Thursday, February 13, 2020

In Shocking Admission, WHO Advisor Says Coronavirus May Infect Over 5 Billion People

From Zero Hedge:

In yet another sign of the World Health Organization's about-face on the coronavirus outbreak, a top epidemiologist and advisor to the organization said Thursday that if the virus isn't contained soon, it could infect 60% of the global population - or more than 5 billion people - echoing projections made by a Hong Kong scientist who was once labeled an alarmist despite his pioneering work in the fight against SARS.
According to Bloomberg, that's what WHO advisor Ira Longini said after finishing a study of the virus's transmissibility. His estimates suggest that the virus could one day infect billions of people, far more than the ~60,000 or so cases as of earlier on Thursday.
If the virus truly has a mortality rate of 2% (around the low end of current estimates), at this rate, it would kill more than 100 million.
Of course, if the virus manages to spread so widely, it will unequivocally prove that China's draconian quarantines weren't effective enough, and that the government effectively set itself up for failure when it hesitated to try and contain the outbreak after it first emerged in Wuhan late last year.
Ira Longini
In recent days, Dr.
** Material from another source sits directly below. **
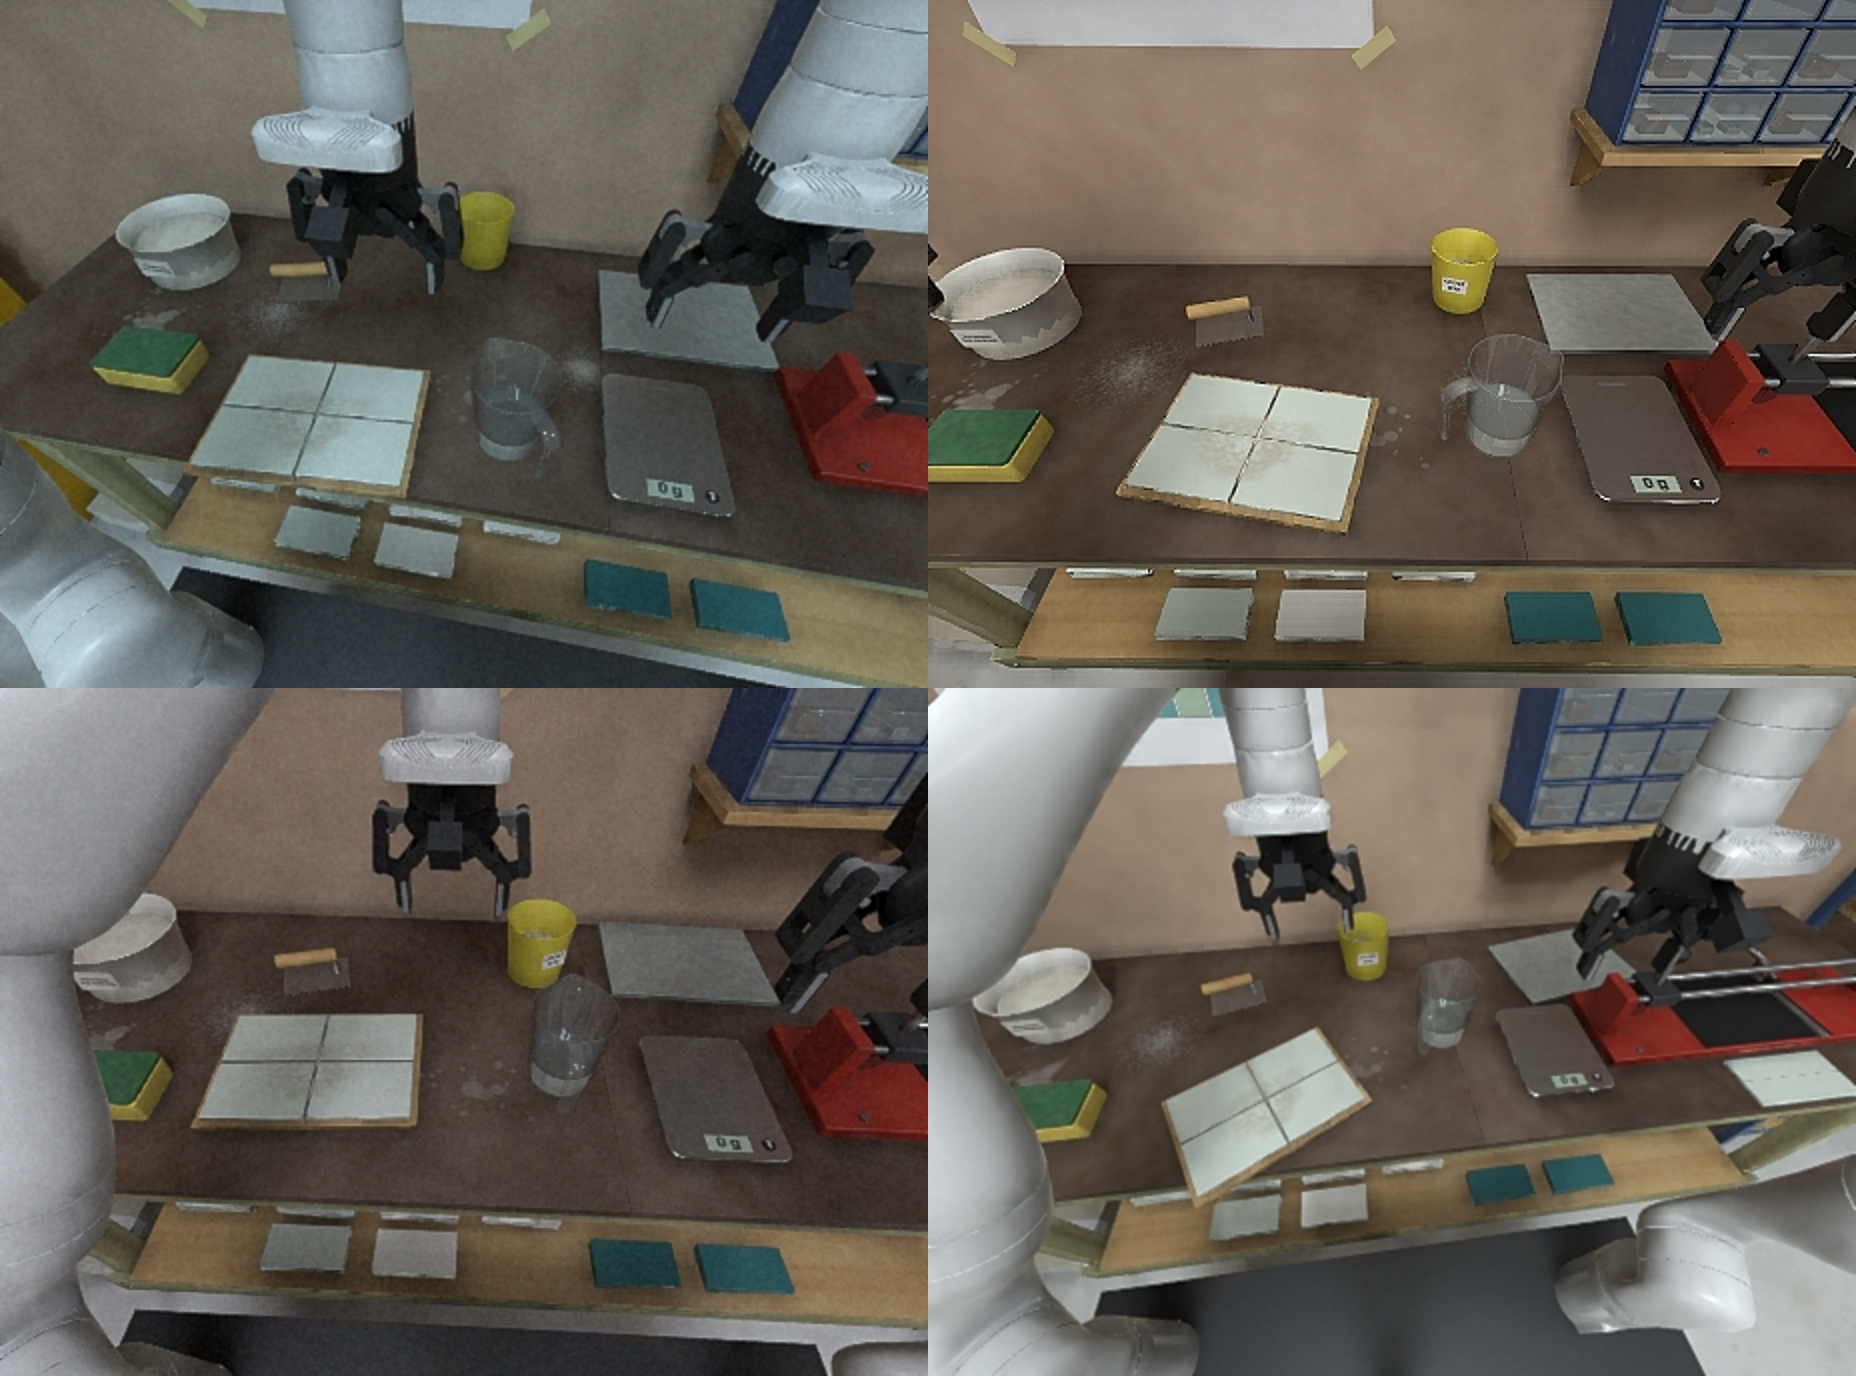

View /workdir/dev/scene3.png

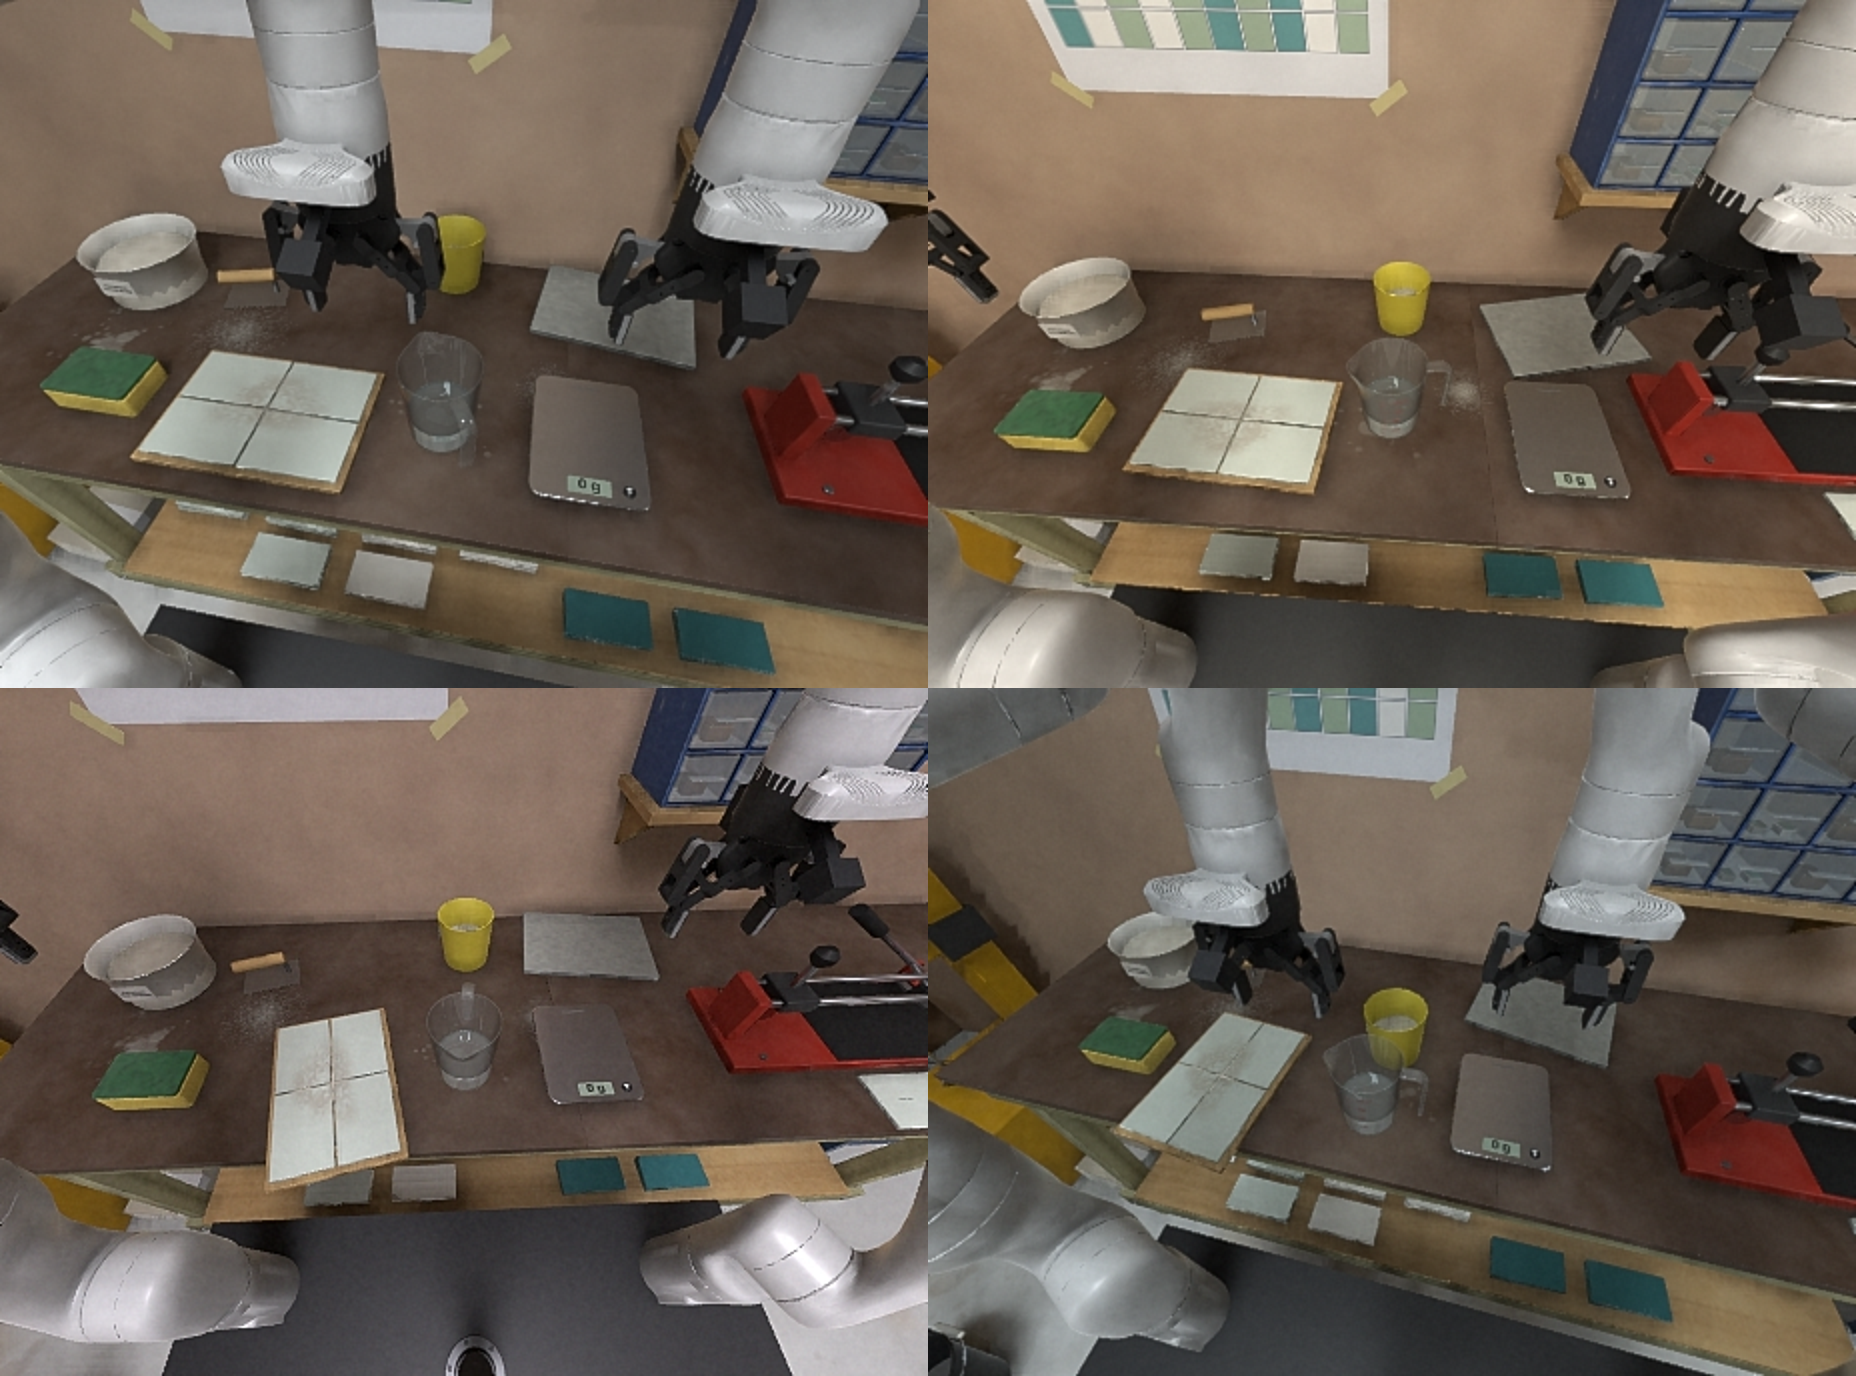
Tedros, the WHO's director-general, has warned that we might be seeing only "the tip of the iceberg" in terms of cases, and that a new rash of infections in Europe could lead to another widespread outbreak.
Longini based his numbers on an r-sub-zero of between 2 and 3, meaning that the average infected person will spread the virus to two or three other people.
In recent days, growing attention has been paid to the lack of reliable virus tests, not just in China, but in virtually all countries where the virus has spread. The difficulties in diagnosing the virus could mean we see another sudden surge of cases - but this time, it could be even larger than last night's dump from officials in Hubei.
Even if we could find a way to reduce the virus's ability to spread by half, it would could still wind up infecting more than 2 billion people.
"Unless the transmissibility changes, surveillance and containment can only work so well," Longini, co-director of the Center for Statistics and Quantitative Infectious Diseases at the University of Florida, said in an interview at WHO headquarters in Geneva. “Isolating cases and quarantining contacts is not going to stop this virus."
Longini, a researcher and scientist who has spent his entire career focusing on infectious diseases, is hardly the only scientist making dire warnings.
Neil Ferguson, a researcher at Imperial College London, estimated that as many as 50,000 people may be infected each day in China, and more recently warned that we could still be in the "preliminary stages" of the outbreak.
As always, other scientists warned that the situation is in flux, and readers should take these findings with a grain of salt before they panic.
The estimates of spread are part of a spectrum of possibilities that could unfold as the epidemic progresses, said Alessandro Vespignani, a biostatistician at Northeastern University in Boston. The next few weeks may provide more information about how easily the disease spreads outside China, particularly if more measures are put in place to control it, he said.
"People change behaviors" in response to disease, he said. "This is kind of a worst-case scenario. It’s one of the possibilities."
But as Dr. Tedros said earlier this week, it's still early days. And if Beijing doesn't start being a little more honest with the international community, we might not be able to take the necessary steps to combat the spread until it's too late.